Atualmente, a doença atinge até 5% da população
mundial, sendo as mulheres as mais acometidas, em uma proporção
de 3 para 1.
Segundo o psicólogo
do Hospital e Maternidade São Camilo, Sulivan Garcia, os sintomas
da síndrome de pânico são: taquicardia, palpitação,
sudorese, sensação de falta de ar, sensação
de asfixia, dor ou desconforto torácico, calafrios e náuseas.
A pessoa fica com medo de perder o controle, de enlouquecer e medo
de morrer, explica.
Ansiedade
Muitas pessoas
ansiosas, confundem a ansiedade com a síndrome do pânico.

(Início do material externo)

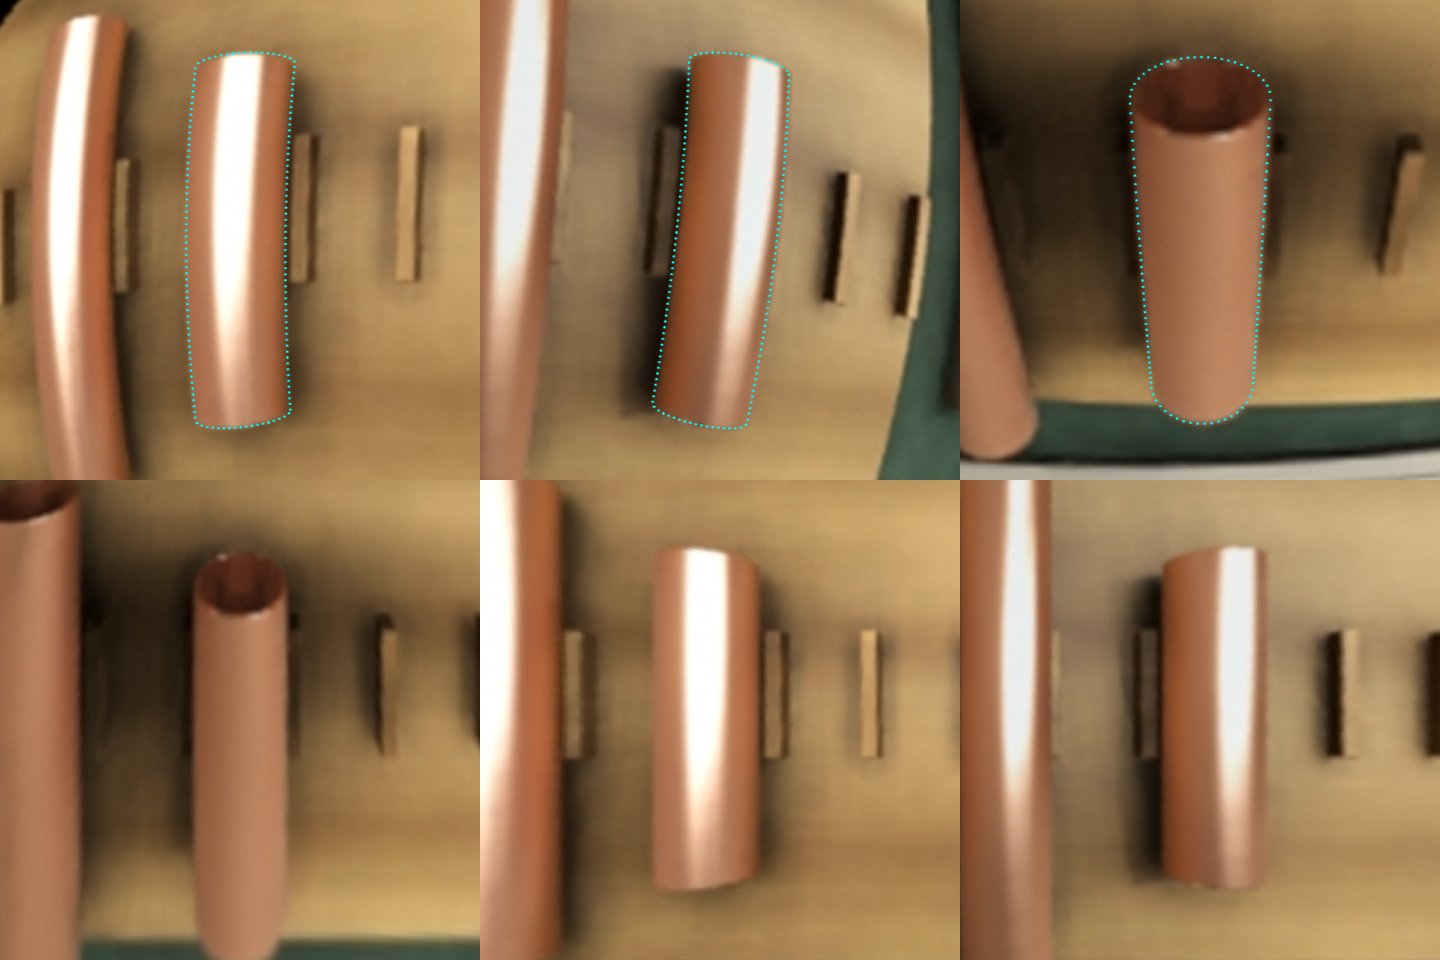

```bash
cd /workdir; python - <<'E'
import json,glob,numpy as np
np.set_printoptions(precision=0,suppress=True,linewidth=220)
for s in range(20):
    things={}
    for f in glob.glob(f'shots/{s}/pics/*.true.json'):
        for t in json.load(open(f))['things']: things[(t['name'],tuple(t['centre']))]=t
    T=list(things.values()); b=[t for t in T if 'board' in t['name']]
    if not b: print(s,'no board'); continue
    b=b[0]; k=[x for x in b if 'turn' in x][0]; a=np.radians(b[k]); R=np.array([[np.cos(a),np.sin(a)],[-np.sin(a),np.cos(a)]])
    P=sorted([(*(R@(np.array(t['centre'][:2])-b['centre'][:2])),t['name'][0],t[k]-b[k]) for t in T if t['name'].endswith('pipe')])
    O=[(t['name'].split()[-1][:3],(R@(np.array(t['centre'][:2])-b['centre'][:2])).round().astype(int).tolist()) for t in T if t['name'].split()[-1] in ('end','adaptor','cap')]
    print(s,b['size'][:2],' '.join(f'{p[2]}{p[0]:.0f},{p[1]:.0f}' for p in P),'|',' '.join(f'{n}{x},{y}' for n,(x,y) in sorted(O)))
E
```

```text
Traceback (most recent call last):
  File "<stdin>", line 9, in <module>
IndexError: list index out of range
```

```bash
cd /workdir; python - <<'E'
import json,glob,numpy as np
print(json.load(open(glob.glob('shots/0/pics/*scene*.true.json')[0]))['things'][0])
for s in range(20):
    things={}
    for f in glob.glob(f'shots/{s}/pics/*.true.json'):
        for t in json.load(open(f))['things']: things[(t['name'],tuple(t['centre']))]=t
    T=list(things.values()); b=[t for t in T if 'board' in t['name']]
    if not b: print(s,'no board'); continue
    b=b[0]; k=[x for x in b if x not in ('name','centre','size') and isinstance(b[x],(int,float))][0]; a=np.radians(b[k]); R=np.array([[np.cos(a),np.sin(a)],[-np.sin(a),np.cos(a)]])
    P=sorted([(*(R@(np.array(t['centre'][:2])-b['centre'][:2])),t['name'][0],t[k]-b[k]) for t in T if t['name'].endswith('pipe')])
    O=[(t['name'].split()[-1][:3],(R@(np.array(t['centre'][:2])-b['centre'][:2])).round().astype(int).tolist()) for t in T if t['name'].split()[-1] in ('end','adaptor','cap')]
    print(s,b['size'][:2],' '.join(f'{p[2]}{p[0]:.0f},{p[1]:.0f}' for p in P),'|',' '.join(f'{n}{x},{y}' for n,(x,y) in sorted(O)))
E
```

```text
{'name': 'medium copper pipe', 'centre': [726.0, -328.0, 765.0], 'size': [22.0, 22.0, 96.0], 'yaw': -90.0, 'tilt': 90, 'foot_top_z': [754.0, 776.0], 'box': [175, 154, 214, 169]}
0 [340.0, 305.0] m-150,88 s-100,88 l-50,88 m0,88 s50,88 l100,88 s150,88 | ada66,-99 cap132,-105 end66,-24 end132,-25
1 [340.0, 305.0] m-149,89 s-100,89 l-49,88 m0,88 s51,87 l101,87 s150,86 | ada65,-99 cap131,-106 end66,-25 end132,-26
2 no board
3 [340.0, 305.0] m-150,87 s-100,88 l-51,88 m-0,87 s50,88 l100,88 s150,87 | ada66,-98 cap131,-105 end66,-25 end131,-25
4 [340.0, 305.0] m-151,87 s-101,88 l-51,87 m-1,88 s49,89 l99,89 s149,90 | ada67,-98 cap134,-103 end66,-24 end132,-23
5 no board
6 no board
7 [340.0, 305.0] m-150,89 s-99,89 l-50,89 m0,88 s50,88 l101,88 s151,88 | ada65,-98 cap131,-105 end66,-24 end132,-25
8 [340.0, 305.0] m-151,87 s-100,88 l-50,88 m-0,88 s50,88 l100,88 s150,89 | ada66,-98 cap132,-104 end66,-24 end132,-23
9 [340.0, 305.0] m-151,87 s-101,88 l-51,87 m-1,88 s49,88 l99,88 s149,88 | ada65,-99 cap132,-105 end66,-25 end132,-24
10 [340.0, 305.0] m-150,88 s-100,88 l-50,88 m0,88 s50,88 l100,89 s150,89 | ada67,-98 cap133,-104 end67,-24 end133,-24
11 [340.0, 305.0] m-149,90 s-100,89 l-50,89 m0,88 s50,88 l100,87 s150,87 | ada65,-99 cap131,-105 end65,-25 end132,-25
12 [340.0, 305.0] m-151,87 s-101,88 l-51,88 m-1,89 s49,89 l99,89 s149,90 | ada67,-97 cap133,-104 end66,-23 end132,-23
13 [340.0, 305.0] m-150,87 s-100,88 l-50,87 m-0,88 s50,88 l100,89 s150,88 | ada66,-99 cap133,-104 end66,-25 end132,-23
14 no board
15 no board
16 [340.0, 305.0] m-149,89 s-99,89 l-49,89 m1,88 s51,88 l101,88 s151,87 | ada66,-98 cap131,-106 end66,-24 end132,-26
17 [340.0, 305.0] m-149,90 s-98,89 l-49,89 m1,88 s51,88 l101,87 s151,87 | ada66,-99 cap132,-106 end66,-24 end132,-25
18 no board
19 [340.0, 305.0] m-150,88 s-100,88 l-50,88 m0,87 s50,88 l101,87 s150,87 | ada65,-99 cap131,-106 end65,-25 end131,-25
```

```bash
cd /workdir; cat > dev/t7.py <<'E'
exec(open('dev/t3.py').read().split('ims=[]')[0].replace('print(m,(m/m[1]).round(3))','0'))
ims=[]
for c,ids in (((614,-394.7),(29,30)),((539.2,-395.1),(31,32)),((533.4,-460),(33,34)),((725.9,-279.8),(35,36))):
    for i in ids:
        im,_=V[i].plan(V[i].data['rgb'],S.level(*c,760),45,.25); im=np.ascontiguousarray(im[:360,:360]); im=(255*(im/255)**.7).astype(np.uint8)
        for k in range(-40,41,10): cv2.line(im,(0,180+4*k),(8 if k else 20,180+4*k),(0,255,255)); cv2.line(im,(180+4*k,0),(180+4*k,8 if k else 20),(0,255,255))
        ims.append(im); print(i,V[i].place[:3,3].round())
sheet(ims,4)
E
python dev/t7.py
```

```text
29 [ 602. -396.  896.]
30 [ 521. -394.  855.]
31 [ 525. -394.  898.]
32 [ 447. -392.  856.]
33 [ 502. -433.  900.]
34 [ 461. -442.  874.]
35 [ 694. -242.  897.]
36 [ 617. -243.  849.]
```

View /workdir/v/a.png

De acordo com o especialista, a ansiedade é uma emoção
natural e sentida em uma situação específica, conhecida
e esperada. Já o pânico não avisa sua chegada, fazendo
com que a pessoa sofra medo por antecipação. A cada
ataque, o medo de ter uma nova crise aumenta. A pessoa evita, então,
situações em que elas ocorreram. O medo e a insegurança
passam a ficar tão intensos, que a pessoa acaba evitando sair de
casa, alerta.
Tratamento
O tratamento
para a síndrome do pânico engloba tanto o medicamentoso quanto
o comportamental. Os medicamentos são eficazes no equilíbrio
bioquímico e no alívio dos sintomas repentinos. Já
o tratamento psicoterapêutico, a pessoa vivencia situações
de enfretamento com a companhia de uma pessoa de confiança em um
processo gradativo, além de serem usadas técnicas de relaxamento
e de respiração, revela Sulivan.
(*Colaboração:
Eliane Ogata)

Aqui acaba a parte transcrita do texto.